Tale pus viene definito "bonum et laudabile" perché la usa presenza sta a dimostrare l'infezione locale da piogeni, per lo più a decorso favorevole, ben differente da quello che caratterizza le infezioni putride ed i processi infiammatori cronici.

Il pus contenuto nel cavo ascessuale, rivestito dalla cosiddetta membrana piogenica, formata da tessuto di reazione.

All'interno di questa si trova uno strato di elementi morti, impigliati in un coagulo di fibrina.

Una volta drenato il pus, la cavità si presenta arrossata, ricca di vasi neoformati, facilmente sanguinanti. Il processo di sostituzione connettivale dei tessuti necrotizzati inizia dal fonfo della cavità ascessuale, che pertanto viene gradatamente colmandosi.

Una volta che le granulazioni connettivali sono arrivate al livello della superficie cutanea o mucosa dall'epitelio di rivestimento partono elementi epiteliali che si moltiplicano rapidamente e ricoprono il tessuto di granulazione.

Questo processo di guarigione che abbiamo descritto corrisponde alla cicatrizzazione per seconda intenzione.

Il flemmone diffuso invece è generalmente dovuto allo streptococco in particolari condizioni di virulenza ed in un organismo a capacità difensiva diminuita.

I germi non trovano resistenza reattiva alla loro diffusione ed alla loro moltiplicazione.

Invadono gli spazi cellulari (connettivo lasso, grasso, guaine perivasali).

Per la grande virulenza, notevole è la produzione di tossine che diffondono negli spazi intercellulari provocando la degenerazione e la morte delle cellule per grande estensione.
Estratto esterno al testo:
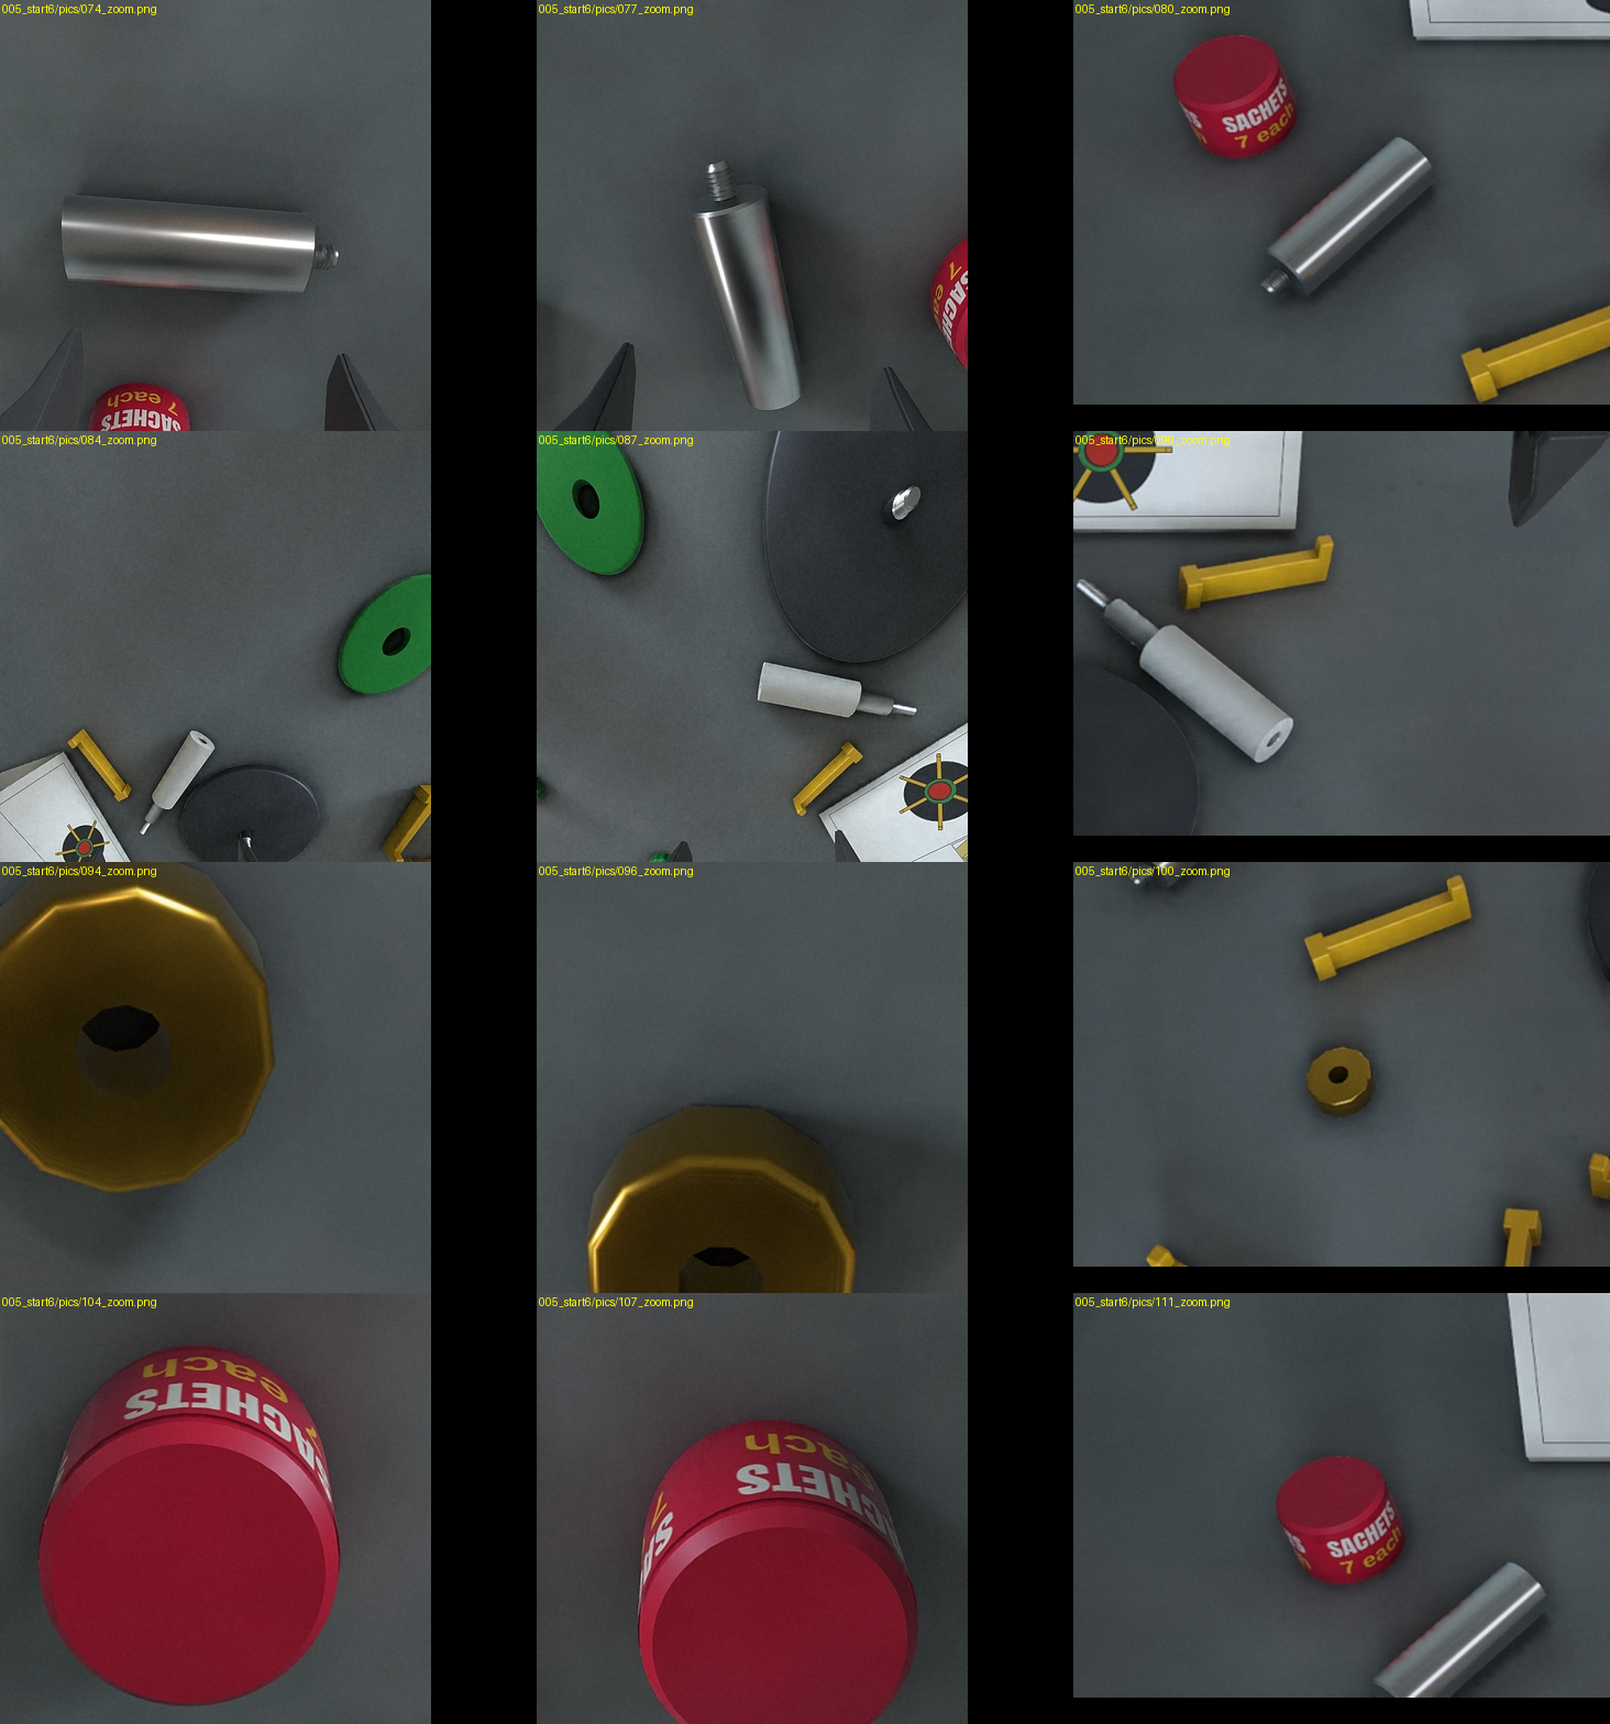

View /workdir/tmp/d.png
Una ragione importante per la mancata circostrizione è che lo streptococco elabora tossina anticoagulante (streptodornasi) a differenza dello stafilococco.

Una necrosi così estensa è in rapporto non solo alla tossina ma in parte notevole è una necrosi processuale nel senso che le tossine microbiche provocano alterazioni dei vasi sanguigni e linfatici con ripercussioni a valle di qeusti.

Da un punto di vista anatomopatologico le lesioni sono simili a quelle del flemmone circoscritto.

Più marcata è la necrosi con aponeurosi verdastre, muscoli pallidi.

La formazione del pus è tardiva e mai ben circoscritta, si trovano zone colliquate che si fondano successivamente con zone colliquate limitrofe fino a confluire in grandi raccolte purulente che si fanno strada fra muscoli ed aponeurosi.

Sintomatologia: abbiamo già accennato ai sintomi classici del flemmone (tetrade di Celso).

Nei flemmoni circoscritti questi sintomi si mantengono immutati per alcuni giorni fino alla formazione della raccolta purulenta, poi il dolore da lancinante diventa una sensazione dolorosa di pulsazione.

Nei flemmoni diffusi l'arto colpito è diffusamente edematoso arrossato.

Si accompagnano dolori molto violenti.

Manifestazioni generali in corso di infezioni piogeniche localizzate: in ordine di frequenza e di importanza viene la febbre, che ha un andamento caratteristico e viene detta "febbre suppurativa".

E' infatti fortemente remittente o intermittente.

Alla mattina il paziente è senza febbre, che inizia nel pomeriggio con sensazione di freddo, in poche ore raggiunge il massimo per poi cadere lentamente nella nottata.

All'acme dell'episodio febbrile il paziente ha un senso di benessere e di calore.

Con questa caratteristica continua tutti i giorni fino all'aperutra del focolaio.

Accanto al fenomeno febbrile ci sono anche le modificazioni del sangue: caduta dei globuli rossi, leucociti specialmente neutrofila.

Altre modificazioni sono date dall'aumento della frequenza del polso, anoressia, albuminuria.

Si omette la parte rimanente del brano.